Practical Effects of Kavanaugh’s Confirmation
But I can’t imagine that the Law and Order party really wants defense attorneys to start using Kavanaugh’s confirmation to cast doubt on cases involving a complainant who has been sexually assaulted but can only corroborate herself. It will be very tempting for a defense attorney to say “Ladies and gentlemen of the jury, the prosecutor has put on a case with no corroboration. Sure, the prosecutor says that the complainant corroborates herself, but 51 United States Senators, including your very own Senators, heard testimony from a woman arguing the same thing. And they said that that was not corroboration. In fact, they put that man on the Supreme Court! You can’t possibly convict this man on evidence that isn’t corroborated in any way!”

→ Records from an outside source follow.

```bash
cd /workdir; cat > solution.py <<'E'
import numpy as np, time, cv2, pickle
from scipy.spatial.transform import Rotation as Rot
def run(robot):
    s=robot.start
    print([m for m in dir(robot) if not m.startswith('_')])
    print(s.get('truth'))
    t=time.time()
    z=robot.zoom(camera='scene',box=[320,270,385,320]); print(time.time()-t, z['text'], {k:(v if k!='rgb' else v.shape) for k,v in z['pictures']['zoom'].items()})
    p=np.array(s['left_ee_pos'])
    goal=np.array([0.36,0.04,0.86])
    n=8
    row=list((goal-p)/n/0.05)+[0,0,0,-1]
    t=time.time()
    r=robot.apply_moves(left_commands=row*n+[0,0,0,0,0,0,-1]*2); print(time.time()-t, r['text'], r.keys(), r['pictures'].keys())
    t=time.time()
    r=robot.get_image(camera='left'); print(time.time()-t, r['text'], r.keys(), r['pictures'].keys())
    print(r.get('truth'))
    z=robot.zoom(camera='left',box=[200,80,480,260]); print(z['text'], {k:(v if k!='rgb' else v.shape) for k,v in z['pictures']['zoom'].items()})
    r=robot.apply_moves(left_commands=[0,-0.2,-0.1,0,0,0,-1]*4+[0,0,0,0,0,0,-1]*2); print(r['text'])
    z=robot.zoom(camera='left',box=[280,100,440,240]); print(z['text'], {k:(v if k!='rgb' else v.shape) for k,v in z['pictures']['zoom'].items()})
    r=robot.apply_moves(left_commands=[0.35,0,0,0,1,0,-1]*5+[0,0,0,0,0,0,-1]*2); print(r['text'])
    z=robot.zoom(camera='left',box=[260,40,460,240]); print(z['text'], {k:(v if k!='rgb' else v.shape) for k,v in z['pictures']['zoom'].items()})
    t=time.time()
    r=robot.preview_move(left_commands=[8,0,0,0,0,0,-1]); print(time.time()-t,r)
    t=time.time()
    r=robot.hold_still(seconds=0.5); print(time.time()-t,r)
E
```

I guarantee it will happen, and it might even be effective. In their zeal to get this guy on the Supreme Court (people say he’s smart, but is he?), they’ve corroded institutional respect for the Court and for law enforcement. Hell, Kavanaugh can’t plausibly rule on any case that gets to the Supreme Court involving this sort of fact pattern in any way other than saying that a complainant can’t self-corroborate or else he gives up the game. Either that, or he will have to recuse.
I guess they think it’s worth corroding the legitimacy of the Supreme Court as long as they own the libs.